Claim: California governor Gray Davis announced that a credible threat existed about planned terrorist activity against major bridges in California.
Example:[Collected on the Internet, 2001]
NATIONAL THREAT WARNING SYSTEM — Terrorist Threat Advisory Update
Possibility of Additional Terrorist Attacks
The FBI is in possession of uncorroborated information indicating the possibility of additional terrorist attacks against the United States, specifically the west coast. Reportedly, unspecified groups are targeting
suspension bridges on the west coast. Six incidents are to take place during rush hour beginning Friday, November 2 and continuing through November 7, 2001.
No further information about this alleged attack is known at this time. The FBI is attempting to verify the validity of this report. Recipients will be updated as events warrant.
Recipients who receive or develop information related to this matter should immediately contact their local FBI office
Origins: On 1 November 2001, California governor Gray Davis said that law enforcement officials had "credible evidence" that terrorists may be targeting four California bridges, including the Golden Gate
The bridges identified by Davis as possible targets were the Golden Gate and Bay Bridge, both in San Francisco, the Vincent Thomas Bridge at the Port of Los Angeles, and the Coronado Bridge in San Diego.

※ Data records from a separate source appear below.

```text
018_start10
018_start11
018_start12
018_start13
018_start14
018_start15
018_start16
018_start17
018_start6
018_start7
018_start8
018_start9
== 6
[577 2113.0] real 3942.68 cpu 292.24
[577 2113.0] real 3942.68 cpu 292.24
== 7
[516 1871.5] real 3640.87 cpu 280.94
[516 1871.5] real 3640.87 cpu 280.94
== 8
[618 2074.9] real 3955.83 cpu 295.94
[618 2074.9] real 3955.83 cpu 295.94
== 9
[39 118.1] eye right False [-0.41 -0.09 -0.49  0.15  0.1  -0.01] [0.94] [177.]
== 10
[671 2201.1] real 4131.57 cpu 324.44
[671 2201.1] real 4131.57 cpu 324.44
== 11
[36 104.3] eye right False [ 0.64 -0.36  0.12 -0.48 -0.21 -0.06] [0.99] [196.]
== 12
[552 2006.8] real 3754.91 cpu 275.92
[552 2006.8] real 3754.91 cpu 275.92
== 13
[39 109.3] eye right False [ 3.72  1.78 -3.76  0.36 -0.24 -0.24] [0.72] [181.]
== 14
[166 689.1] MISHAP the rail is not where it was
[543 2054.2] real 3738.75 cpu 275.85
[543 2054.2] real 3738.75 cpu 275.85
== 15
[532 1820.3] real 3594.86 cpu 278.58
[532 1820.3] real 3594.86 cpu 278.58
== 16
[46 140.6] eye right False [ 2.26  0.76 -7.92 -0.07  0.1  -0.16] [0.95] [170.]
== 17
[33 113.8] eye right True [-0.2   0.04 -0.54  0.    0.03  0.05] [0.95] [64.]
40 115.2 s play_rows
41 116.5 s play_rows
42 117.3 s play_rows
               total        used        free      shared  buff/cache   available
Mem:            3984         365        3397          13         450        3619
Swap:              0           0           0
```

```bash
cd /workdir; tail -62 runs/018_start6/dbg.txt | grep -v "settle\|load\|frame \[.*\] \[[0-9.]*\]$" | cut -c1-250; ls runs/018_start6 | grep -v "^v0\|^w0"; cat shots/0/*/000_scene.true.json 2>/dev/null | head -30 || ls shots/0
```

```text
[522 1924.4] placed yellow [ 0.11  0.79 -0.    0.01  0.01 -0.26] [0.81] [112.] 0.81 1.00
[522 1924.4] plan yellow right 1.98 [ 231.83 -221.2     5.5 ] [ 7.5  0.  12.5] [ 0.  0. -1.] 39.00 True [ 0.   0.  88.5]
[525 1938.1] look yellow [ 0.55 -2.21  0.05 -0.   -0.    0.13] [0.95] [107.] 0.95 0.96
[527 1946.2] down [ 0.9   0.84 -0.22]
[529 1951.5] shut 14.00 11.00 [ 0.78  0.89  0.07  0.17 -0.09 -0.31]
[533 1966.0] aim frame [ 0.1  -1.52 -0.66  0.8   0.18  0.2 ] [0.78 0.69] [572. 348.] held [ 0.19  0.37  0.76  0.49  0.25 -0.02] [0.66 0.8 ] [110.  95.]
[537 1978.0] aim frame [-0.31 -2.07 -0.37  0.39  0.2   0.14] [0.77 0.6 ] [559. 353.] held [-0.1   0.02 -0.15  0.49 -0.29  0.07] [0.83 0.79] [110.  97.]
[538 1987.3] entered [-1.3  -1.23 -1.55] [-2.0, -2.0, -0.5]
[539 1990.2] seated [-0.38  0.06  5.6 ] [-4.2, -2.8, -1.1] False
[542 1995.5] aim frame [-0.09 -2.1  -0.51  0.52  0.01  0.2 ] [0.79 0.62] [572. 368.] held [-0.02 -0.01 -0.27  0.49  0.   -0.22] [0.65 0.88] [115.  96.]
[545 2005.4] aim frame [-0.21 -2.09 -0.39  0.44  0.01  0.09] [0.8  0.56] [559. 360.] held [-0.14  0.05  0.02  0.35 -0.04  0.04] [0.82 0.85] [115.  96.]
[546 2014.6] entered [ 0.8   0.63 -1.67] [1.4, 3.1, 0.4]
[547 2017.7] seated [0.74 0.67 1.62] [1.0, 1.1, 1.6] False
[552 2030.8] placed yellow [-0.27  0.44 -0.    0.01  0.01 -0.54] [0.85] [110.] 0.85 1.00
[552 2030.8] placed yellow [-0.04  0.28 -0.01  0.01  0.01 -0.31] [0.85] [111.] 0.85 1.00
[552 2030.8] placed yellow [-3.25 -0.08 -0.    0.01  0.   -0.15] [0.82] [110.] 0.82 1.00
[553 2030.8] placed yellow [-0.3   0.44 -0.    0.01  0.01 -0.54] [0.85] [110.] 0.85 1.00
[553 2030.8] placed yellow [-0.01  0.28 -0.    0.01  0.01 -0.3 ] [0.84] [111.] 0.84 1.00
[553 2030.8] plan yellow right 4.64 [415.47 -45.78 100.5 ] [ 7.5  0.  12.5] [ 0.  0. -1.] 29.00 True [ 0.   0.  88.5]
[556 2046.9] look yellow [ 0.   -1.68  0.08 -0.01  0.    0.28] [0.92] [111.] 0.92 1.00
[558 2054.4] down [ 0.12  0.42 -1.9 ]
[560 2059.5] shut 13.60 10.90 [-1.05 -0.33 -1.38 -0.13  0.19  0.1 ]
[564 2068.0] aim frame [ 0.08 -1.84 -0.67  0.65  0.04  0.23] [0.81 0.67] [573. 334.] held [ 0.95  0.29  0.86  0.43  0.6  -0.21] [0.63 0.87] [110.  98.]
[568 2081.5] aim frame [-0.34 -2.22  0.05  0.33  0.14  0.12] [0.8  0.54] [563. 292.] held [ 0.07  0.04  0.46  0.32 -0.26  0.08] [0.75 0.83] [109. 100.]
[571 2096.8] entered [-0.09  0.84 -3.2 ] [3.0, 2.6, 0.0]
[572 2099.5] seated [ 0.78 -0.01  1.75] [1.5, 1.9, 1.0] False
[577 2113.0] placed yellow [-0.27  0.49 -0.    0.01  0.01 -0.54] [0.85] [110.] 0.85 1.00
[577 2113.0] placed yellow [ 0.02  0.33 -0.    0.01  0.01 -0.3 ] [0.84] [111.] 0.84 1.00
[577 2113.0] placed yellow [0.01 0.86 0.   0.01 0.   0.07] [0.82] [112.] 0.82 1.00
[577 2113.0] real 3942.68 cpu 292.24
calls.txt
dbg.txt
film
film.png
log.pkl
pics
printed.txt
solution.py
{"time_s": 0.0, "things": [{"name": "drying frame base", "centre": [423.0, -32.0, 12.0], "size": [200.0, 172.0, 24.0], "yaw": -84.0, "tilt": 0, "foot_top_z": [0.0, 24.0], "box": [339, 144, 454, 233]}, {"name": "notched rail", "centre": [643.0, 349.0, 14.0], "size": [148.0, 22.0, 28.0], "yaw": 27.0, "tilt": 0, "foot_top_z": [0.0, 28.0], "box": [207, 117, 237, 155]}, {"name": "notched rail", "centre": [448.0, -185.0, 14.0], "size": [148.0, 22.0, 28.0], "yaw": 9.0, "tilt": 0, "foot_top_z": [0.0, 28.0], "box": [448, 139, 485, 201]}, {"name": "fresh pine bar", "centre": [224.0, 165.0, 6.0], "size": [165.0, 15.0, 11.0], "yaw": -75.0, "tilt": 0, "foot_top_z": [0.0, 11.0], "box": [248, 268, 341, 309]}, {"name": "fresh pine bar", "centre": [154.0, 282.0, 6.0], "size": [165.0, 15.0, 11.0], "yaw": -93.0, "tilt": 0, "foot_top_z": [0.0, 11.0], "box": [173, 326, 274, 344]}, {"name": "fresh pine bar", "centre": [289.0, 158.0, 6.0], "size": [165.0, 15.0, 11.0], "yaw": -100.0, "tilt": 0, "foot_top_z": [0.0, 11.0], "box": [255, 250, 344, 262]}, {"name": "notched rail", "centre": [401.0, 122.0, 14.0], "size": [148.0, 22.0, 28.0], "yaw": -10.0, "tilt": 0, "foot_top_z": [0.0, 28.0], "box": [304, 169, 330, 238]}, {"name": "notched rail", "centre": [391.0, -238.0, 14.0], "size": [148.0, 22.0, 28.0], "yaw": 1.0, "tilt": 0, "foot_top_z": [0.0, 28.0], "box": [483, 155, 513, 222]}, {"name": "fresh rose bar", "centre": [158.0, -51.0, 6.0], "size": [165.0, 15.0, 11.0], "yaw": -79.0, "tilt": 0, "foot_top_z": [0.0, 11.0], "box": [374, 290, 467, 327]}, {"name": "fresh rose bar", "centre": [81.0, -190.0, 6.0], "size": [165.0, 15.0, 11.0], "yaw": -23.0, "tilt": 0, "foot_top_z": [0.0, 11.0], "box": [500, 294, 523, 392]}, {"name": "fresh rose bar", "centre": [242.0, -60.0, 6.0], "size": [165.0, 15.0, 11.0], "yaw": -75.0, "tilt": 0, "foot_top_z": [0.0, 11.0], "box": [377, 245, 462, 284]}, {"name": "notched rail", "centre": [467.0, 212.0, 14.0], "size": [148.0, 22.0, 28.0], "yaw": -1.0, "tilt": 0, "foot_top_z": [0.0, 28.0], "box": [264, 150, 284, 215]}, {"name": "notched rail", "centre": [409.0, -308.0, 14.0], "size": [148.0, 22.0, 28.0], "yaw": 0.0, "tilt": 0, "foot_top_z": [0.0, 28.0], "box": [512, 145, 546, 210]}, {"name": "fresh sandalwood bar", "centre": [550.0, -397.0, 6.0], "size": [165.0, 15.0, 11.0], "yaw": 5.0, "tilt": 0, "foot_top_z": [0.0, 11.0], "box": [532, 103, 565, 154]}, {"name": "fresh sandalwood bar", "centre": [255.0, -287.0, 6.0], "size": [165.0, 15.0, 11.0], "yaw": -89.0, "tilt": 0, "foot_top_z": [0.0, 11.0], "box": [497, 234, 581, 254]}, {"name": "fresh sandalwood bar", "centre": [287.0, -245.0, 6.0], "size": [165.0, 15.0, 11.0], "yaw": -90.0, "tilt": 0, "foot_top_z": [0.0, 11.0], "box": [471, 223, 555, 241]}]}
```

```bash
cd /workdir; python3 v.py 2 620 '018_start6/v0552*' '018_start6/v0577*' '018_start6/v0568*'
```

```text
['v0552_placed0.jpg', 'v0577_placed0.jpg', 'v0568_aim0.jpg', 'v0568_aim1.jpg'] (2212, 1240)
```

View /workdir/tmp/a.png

The FBI, however, said in a statement that authorities had not yet corroborated the information but decided to issue a warning.
"Reportedly, unspecified groups are targeting suspension bridges on the West Coast," the FBI said in a statement. Six "incidents" were planned during rush hour between Friday, Nov. 2 and Friday, Nov. 9, the statement said.

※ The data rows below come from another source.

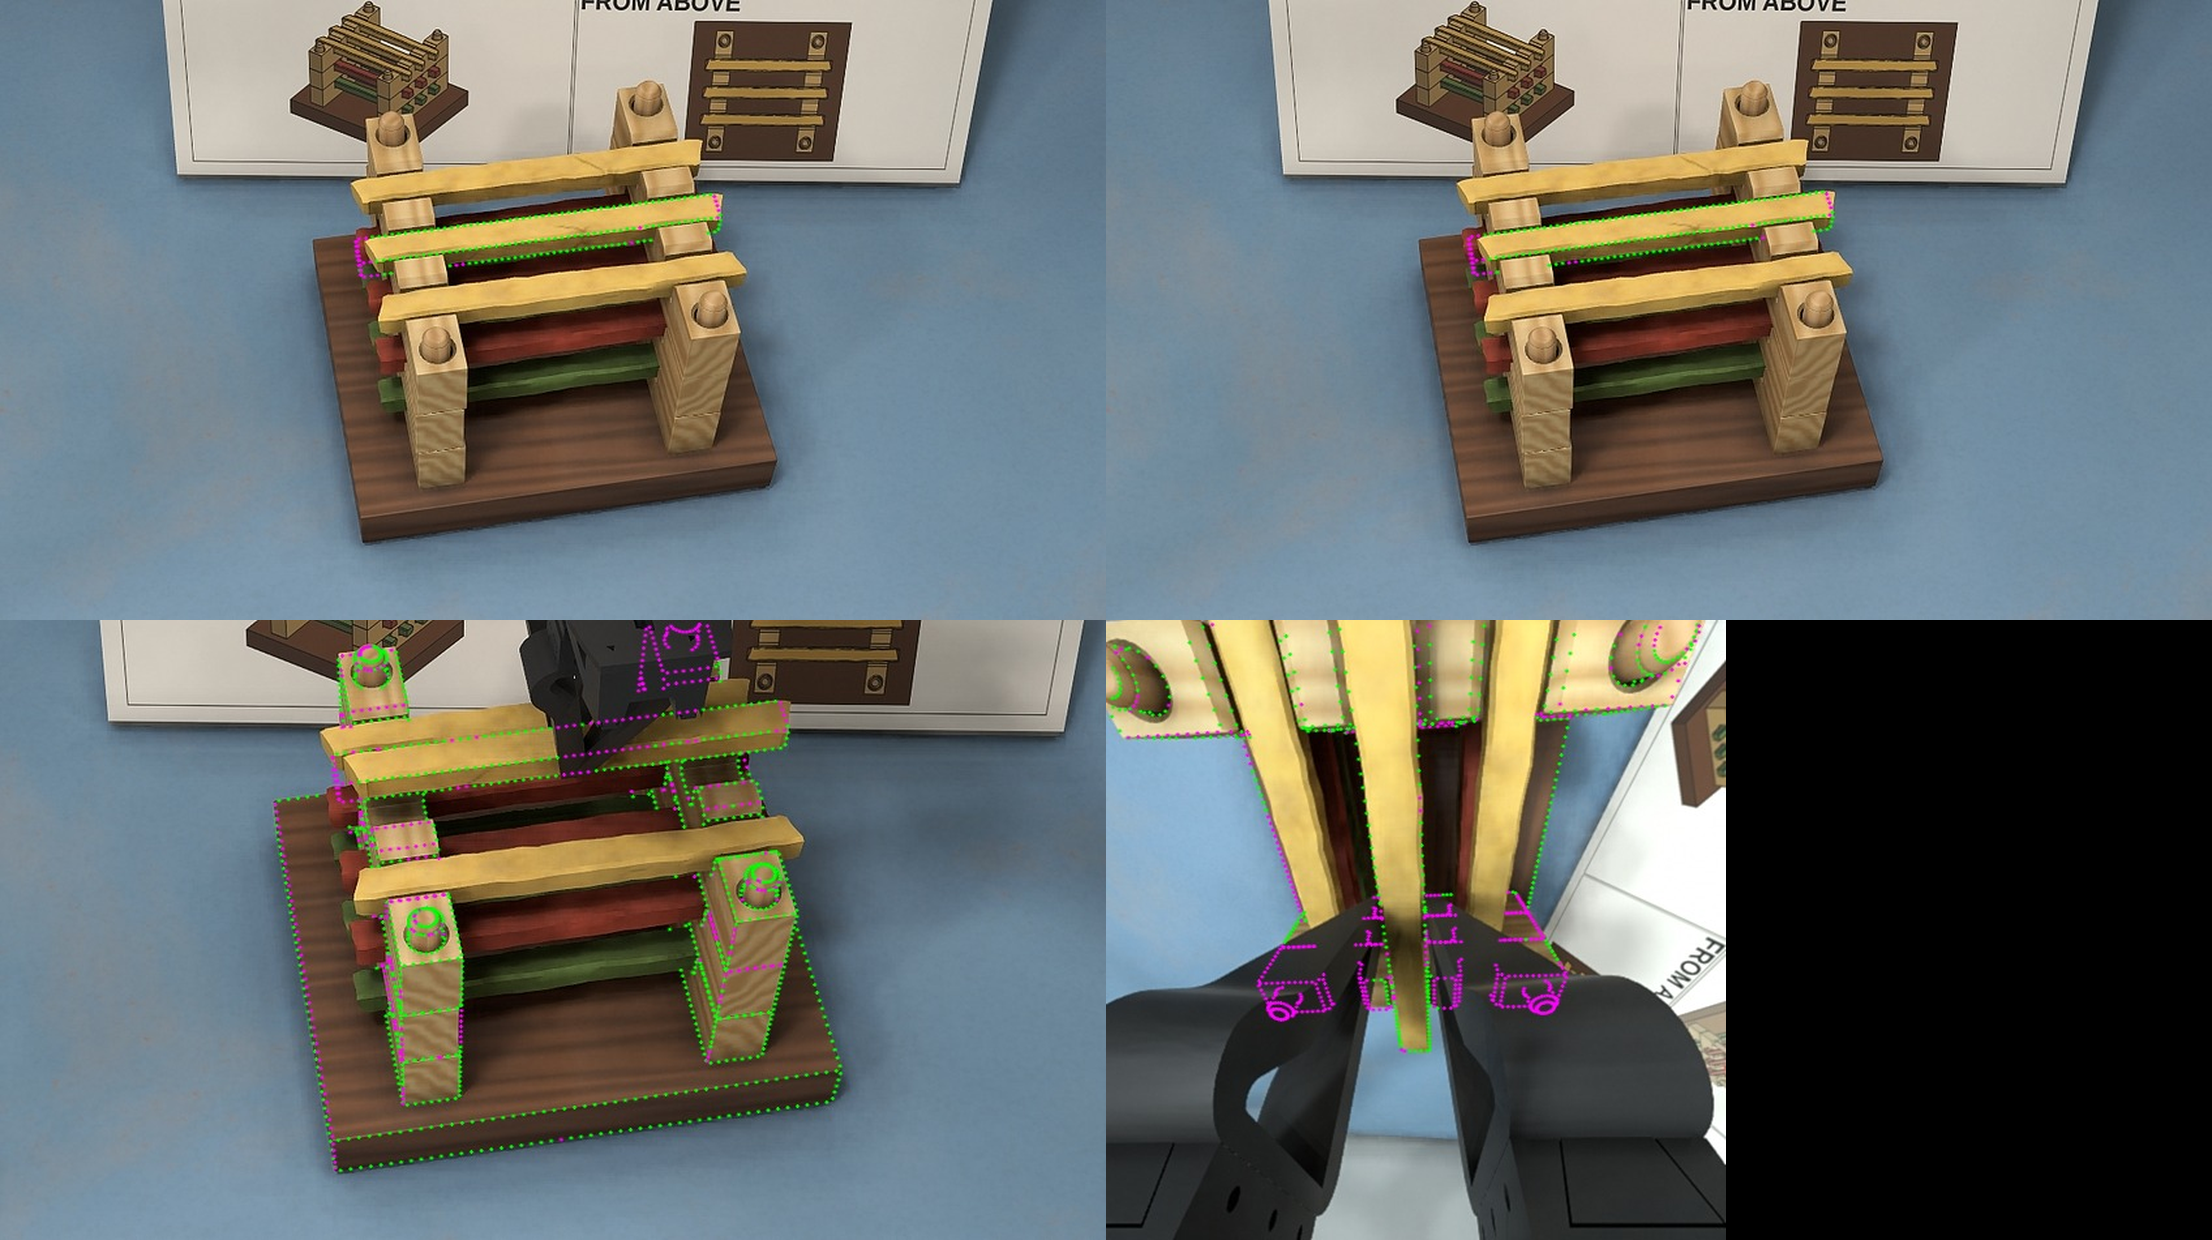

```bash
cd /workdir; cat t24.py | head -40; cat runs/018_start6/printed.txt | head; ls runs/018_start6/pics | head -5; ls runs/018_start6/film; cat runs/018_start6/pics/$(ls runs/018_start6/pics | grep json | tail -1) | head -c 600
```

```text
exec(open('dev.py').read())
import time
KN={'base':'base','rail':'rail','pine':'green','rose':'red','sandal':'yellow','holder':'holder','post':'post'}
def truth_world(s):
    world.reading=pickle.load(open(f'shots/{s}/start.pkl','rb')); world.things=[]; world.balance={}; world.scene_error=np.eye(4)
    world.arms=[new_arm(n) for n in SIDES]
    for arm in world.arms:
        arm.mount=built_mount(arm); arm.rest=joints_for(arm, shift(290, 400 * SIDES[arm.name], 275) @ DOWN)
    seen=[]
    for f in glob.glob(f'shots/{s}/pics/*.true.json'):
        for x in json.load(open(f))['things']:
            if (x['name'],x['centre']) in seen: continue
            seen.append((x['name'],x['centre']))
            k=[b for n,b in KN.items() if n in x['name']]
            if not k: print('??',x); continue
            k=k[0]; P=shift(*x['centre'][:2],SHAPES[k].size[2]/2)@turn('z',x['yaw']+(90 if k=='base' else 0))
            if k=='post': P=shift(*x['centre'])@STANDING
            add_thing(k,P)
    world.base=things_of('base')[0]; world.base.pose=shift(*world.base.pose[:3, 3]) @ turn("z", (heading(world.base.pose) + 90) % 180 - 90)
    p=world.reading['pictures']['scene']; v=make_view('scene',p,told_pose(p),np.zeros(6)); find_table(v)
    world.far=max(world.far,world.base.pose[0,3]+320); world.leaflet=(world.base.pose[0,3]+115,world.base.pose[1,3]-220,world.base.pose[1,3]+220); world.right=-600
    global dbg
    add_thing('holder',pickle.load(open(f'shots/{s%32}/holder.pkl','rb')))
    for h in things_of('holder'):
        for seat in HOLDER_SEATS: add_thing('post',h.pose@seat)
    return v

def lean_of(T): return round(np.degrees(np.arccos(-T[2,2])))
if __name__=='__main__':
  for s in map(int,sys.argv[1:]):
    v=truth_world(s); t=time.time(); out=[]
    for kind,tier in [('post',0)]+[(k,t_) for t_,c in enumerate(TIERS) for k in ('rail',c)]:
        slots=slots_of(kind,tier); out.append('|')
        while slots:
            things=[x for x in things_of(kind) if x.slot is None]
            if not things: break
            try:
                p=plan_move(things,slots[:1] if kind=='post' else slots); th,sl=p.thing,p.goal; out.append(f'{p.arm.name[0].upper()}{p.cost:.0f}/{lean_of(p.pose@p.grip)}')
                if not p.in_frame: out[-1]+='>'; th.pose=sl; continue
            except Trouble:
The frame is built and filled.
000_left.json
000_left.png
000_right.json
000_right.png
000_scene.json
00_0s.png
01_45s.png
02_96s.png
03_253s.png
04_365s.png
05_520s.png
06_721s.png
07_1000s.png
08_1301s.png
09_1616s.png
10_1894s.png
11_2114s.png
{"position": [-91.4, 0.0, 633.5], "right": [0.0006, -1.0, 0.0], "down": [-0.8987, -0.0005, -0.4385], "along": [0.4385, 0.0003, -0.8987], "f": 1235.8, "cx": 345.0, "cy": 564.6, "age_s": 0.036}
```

FBI special agent Matt McLaughlin told CNN the information came to the FBI through another intelligence agency and that the FBI "is currently working vigorously to determine the credibility of the information."
The Justice Department took the rare step of releasing a statement from the FBI Counterterrorism Division sent via the National Threat Warning System. As summarized by CNN:
The FBI is in possession of uncorroborated information indicating the possibility of additional terrorist attacks against the United States, specifically the West Coast," the statement said.
"Reportedly, unspecified groups are targeting suspension bridges on the West Coast. Six incidents are to take place during rush hour beginning Friday, November 2 and continuing through November 7, 2001."
"No further information about the alleged attack is known at this time," the statement continued. "The FBI is attempting to verify the validity of this report. Recipients will be updated as events warrant."
The FBI advisory concerned attacks on "West Coast bridges" and was sent to eight different states however; it did not specify either California or particular bridges within California as potential targets of attack, and Gov. Davis drew some criticism for having used uncorroborated FBI advisories as the basis for announcing that federal officials had "credible evidence" of planned terrorist attacks on California bridges.
Several days later, the FBI issued another message stating that the intelligence behind the bridge attack warning had not been credible:
The FBI concluded Tuesday that the raw intelligence behind last week's warning that terrorists might attack West Coast bridges was not credible . . .
The FBI received uncorroborated intelligence last week suggesting terrorists might strike suspension bridges on the West Coast between last Friday and Wednesday and issued a private warning to law enforcement in eight states. The warning also went to many companies in the region through the FBI's Infragard network that alerts industry to threats.
California Gov. Gray Davis then took the information public the next day, suggesting federal officials had "credible evidence" of a possible terror attack on four bridges in his state.
National Guard troops took up positions on the bridges, and transportation officials beefed up security from the Golden Gate Bridge in San Francisco to the Holland Tunnel in New York.
But agents who looked further into the raw intelligence found no evidence to corroborate the threat, officials said. They issued an updated message to police nationwide on Tuesday.
"Recipients should be advised that FBI investigation has determined that the threat to suspension bridges is not deemed credible," the message said.